God: I won't lie here. I've spent a lot of time mad at God for allowing this to happen to us and I'm still not over it, but I also try to recognize the things that have been fortuitously placed in our lives that make it easier. The people in our lives, as I've mentioned. We live in Dallas with access to amazing doctors and hospitals. If it's really necessary we have the means to travel to seek out specialists for Eli, and with my parents behind us we know Eli will never go without anything he needs, which is a luxury few people in our situation have. We have the intelligence and education to understand Eli's diagnosis in a pretty in-depth way. We have the job flexibility to go to most of his appointments with him. And frankly we live in a developed nation in the 21st century. It is never lost on me that if he had been born 100 years earlier, Eli would most likely be dead. If we were in a third world country right now...Eli probably would have died as a baby.

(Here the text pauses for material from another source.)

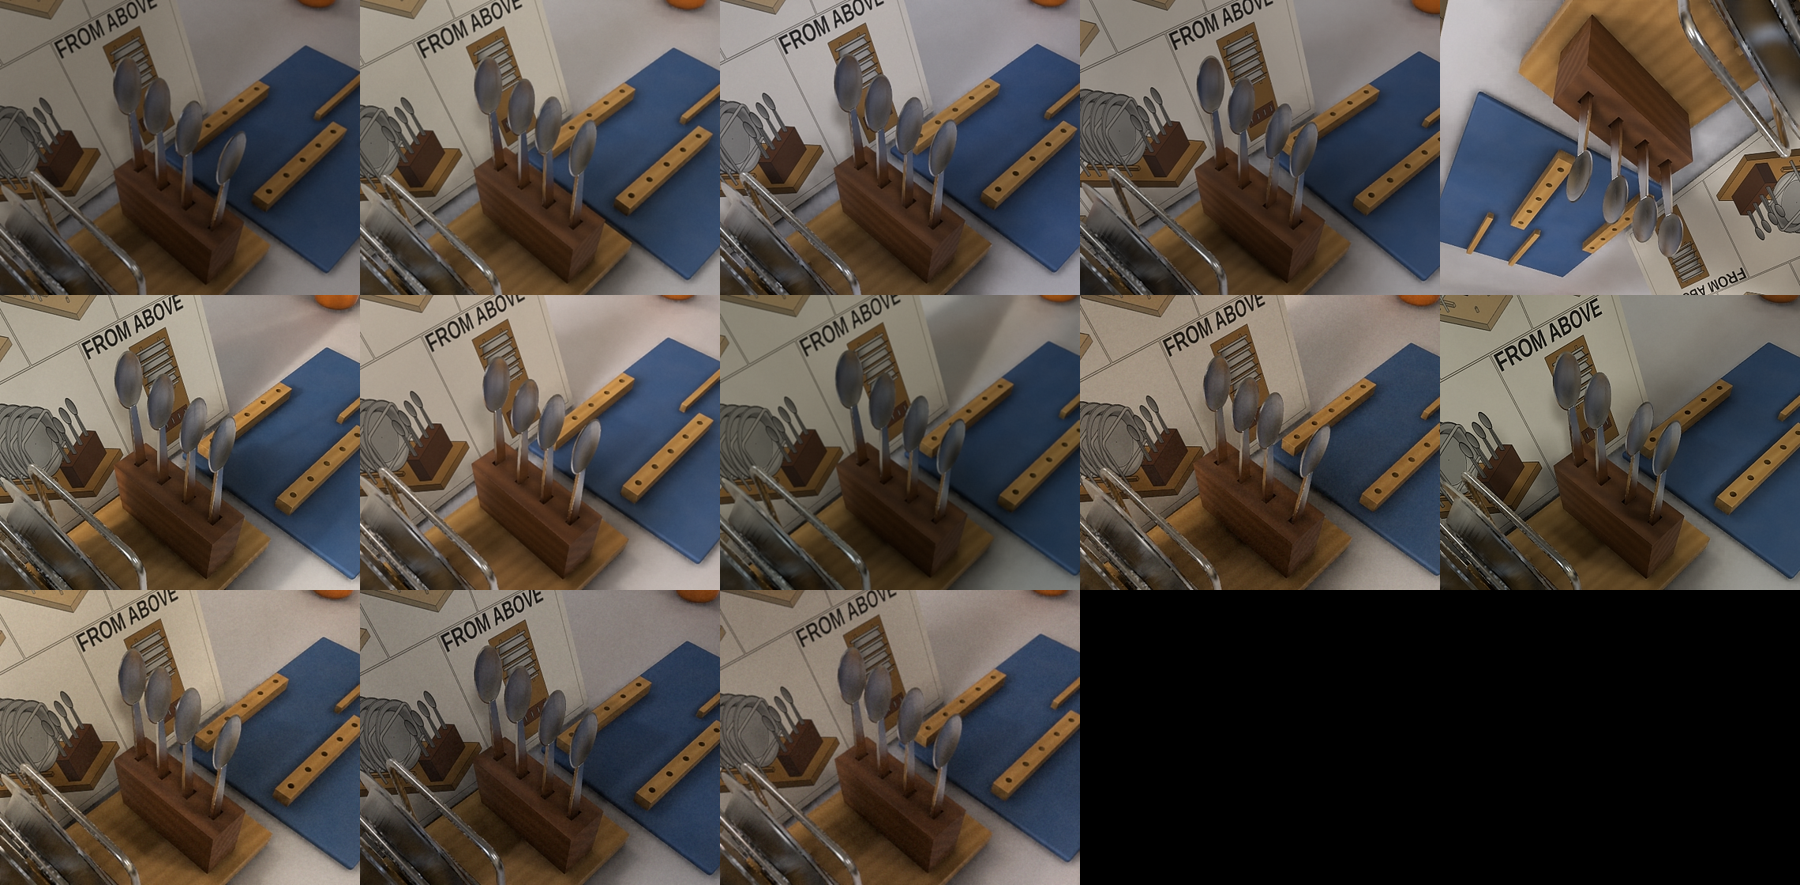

And say what you will about Obamacare (but not to me...read my last blog post and thanks for coming to my Ted talk, byeee) but Eli was born after pre-existing condition coverage and no lifetime limit mandates came into play and I will be grateful for that forever (unless those get taken away, in which case I will NEVER stop fighting for those things to be reinstated). If Eli had been born in 2012 the KCS2 gene wouldn't have been isolated yet and we might still be living in undiagnosed hell. I guess what I'm trying to say is...I'm still pretty pissed but I recognize the blessings that have come our way as well.




I don't have a good way to end this besides saying there are probably plenty of things and people I forgot but I tried. This writing is probably crap because I'm extremely tired by now. Have a good Thanksgiving.